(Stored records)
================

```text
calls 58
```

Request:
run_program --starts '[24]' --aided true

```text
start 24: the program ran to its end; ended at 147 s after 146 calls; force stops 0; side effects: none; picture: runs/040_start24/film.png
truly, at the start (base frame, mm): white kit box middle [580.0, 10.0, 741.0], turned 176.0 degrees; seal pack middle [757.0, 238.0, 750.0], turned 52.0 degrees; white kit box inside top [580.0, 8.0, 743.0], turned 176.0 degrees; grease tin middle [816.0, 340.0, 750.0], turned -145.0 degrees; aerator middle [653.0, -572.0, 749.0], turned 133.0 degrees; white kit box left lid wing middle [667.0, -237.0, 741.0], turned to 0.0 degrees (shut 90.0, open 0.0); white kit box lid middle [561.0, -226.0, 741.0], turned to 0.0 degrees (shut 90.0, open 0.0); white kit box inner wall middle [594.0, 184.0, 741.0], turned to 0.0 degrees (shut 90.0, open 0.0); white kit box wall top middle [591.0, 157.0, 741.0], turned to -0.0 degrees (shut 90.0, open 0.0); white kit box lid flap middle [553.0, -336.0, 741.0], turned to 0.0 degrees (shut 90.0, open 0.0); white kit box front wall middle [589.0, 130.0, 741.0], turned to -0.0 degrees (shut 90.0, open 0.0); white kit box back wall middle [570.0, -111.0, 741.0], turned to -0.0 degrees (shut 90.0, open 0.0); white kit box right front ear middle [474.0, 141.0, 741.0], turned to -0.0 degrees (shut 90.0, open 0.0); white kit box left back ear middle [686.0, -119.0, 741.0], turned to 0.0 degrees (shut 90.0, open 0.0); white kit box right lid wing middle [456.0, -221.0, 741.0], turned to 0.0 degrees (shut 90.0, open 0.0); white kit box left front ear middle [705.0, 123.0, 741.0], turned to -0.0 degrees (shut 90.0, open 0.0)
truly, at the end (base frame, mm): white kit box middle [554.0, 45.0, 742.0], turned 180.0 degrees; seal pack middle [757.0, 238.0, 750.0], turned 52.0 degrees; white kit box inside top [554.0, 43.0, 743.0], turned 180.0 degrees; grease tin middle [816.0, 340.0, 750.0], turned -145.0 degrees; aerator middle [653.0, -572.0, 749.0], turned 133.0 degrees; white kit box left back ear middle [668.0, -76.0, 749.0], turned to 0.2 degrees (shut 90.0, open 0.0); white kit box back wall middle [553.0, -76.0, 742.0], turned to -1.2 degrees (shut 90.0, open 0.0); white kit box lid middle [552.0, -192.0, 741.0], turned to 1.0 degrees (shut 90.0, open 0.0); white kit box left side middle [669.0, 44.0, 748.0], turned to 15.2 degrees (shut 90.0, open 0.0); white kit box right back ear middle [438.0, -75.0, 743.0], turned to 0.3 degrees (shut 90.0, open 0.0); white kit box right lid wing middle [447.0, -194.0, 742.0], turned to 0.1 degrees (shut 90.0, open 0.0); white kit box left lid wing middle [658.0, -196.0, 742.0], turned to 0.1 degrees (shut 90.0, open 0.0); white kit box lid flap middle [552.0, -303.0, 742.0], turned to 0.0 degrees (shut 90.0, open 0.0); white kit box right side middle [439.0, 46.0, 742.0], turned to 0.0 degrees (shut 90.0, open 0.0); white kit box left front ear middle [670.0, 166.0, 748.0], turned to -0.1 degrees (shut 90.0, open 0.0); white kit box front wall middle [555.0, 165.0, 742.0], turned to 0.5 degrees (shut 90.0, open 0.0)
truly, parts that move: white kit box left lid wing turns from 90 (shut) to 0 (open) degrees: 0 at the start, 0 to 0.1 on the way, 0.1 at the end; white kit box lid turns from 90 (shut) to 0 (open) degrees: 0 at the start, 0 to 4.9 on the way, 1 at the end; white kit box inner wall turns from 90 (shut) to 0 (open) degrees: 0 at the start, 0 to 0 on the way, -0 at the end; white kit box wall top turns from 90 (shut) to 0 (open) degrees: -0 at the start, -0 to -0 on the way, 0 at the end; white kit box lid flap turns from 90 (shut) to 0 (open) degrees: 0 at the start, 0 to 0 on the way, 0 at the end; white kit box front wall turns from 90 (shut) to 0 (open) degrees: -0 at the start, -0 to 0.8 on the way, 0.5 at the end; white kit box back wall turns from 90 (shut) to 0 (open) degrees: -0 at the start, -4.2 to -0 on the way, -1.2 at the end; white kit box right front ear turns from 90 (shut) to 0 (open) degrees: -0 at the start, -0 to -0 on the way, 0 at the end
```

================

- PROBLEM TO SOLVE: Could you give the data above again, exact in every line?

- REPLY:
```text
calls 58
```

Request:
run_program --starts '[24]' --aided true

```text
start 24: the program ran to its end; ended at 147 s after 146 calls; force stops 0; side effects: none; picture: runs/040_start24/film.png
truly, at the start (base frame, mm): white kit box middle [580.0, 10.0, 741.0], turned 176.0 degrees; seal pack middle [757.0, 238.0, 750.0], turned 52.0 degrees; white kit box inside top [580.0, 8.0, 743.0], turned 176.0 degrees; grease tin middle [816.0, 340.0, 750.0], turned -145.0 degrees; aerator middle [653.0, -572.0, 749.0], turned 133.0 degrees; white kit box left lid wing middle [667.0, -237.0, 741.0], turned to 0.0 degrees (shut 90.0, open 0.0); white kit box lid middle [561.0, -226.0, 741.0], turned to 0.0 degrees (shut 90.0, open 0.0); white kit box inner wall middle [594.0, 184.0, 741.0], turned to 0.0 degrees (shut 90.0, open 0.0); white kit box wall top middle [591.0, 157.0, 741.0], turned to -0.0 degrees (shut 90.0, open 0.0); white kit box lid flap middle [553.0, -336.0, 741.0], turned to 0.0 degrees (shut 90.0, open 0.0); white kit box front wall middle [589.0, 130.0, 741.0], turned to -0.0 degrees (shut 90.0, open 0.0); white kit box back wall middle [570.0, -111.0, 741.0], turned to -0.0 degrees (shut 90.0, open 0.0); white kit box right front ear middle [474.0, 141.0, 741.0], turned to -0.0 degrees (shut 90.0, open 0.0); white kit box left back ear middle [686.0, -119.0, 741.0], turned to 0.0 degrees (shut 90.0, open 0.0); white kit box right lid wing middle [456.0, -221.0, 741.0], turned to 0.0 degrees (shut 90.0, open 0.0); white kit box left front ear middle [705.0, 123.0, 741.0], turned to -0.0 degrees (shut 90.0, open 0.0)
truly, at the end (base frame, mm): white kit box middle [554.0, 45.0, 742.0], turned 180.0 degrees; seal pack middle [757.0, 238.0, 750.0], turned 52.0 degrees; white kit box inside top [554.0, 43.0, 743.0], turned 180.0 degrees; grease tin middle [816.0, 340.0, 750.0], turned -145.0 degrees; aerator middle [653.0, -572.0, 749.0], turned 133.0 degrees; white kit box left back ear middle [668.0, -76.0, 749.0], turned to 0.2 degrees (shut 90.0, open 0.0); white kit box back wall middle [553.0, -76.0, 742.0], turned to -1.2 degrees (shut 90.0, open 0.0); white kit box lid middle [552.0, -192.0, 741.0], turned to 1.0 degrees (shut 90.0, open 0.0); white kit box left side middle [669.0, 44.0, 748.0], turned to 15.2 degrees (shut 90.0, open 0.0); white kit box right back ear middle [438.0, -75.0, 743.0], turned to 0.3 degrees (shut 90.0, open 0.0); white kit box right lid wing middle [447.0, -194.0, 742.0], turned to 0.1 degrees (shut 90.0, open 0.0); white kit box left lid wing middle [658.0, -196.0, 742.0], turned to 0.1 degrees (shut 90.0, open 0.0); white kit box lid flap middle [552.0, -303.0, 742.0], turned to 0.0 degrees (shut 90.0, open 0.0); white kit box right side middle [439.0, 46.0, 742.0], turned to 0.0 degrees (shut 90.0, open 0.0); white kit box left front ear middle [670.0, 166.0, 748.0], turned to -0.1 degrees (shut 90.0, open 0.0); white kit box front wall middle [555.0, 165.0, 742.0], turned to 0.5 degrees (shut 90.0, open 0.0)
truly, parts that move: white kit box left lid wing turns from 90 (shut) to 0 (open) degrees: 0 at the start, 0 to 0.1 on the way, 0.1 at the end; white kit box lid turns from 90 (shut) to 0 (open) degrees: 0 at the start, 0 to 4.9 on the way, 1 at the end; white kit box inner wall turns from 90 (shut) to 0 (open) degrees: 0 at the start, 0 to 0 on the way, -0 at the end; white kit box wall top turns from 90 (shut) to 0 (open) degrees: -0 at the start, -0 to -0 on the way, 0 at the end; white kit box lid flap turns from 90 (shut) to 0 (open) degrees: 0 at the start, 0 to 0 on the way, 0 at the end; white kit box front wall turns from 90 (shut) to 0 (open) degrees: -0 at the start, -0 to 0.8 on the way, 0.5 at the end; white kit box back wall turns from 90 (shut) to 0 (open) degrees: -0 at the start, -4.2 to -0 on the way, -1.2 at the end; white kit box right front ear turns from 90 (shut) to 0 (open) degrees: -0 at the start, -0 to -0 on the way, 0 at the end
```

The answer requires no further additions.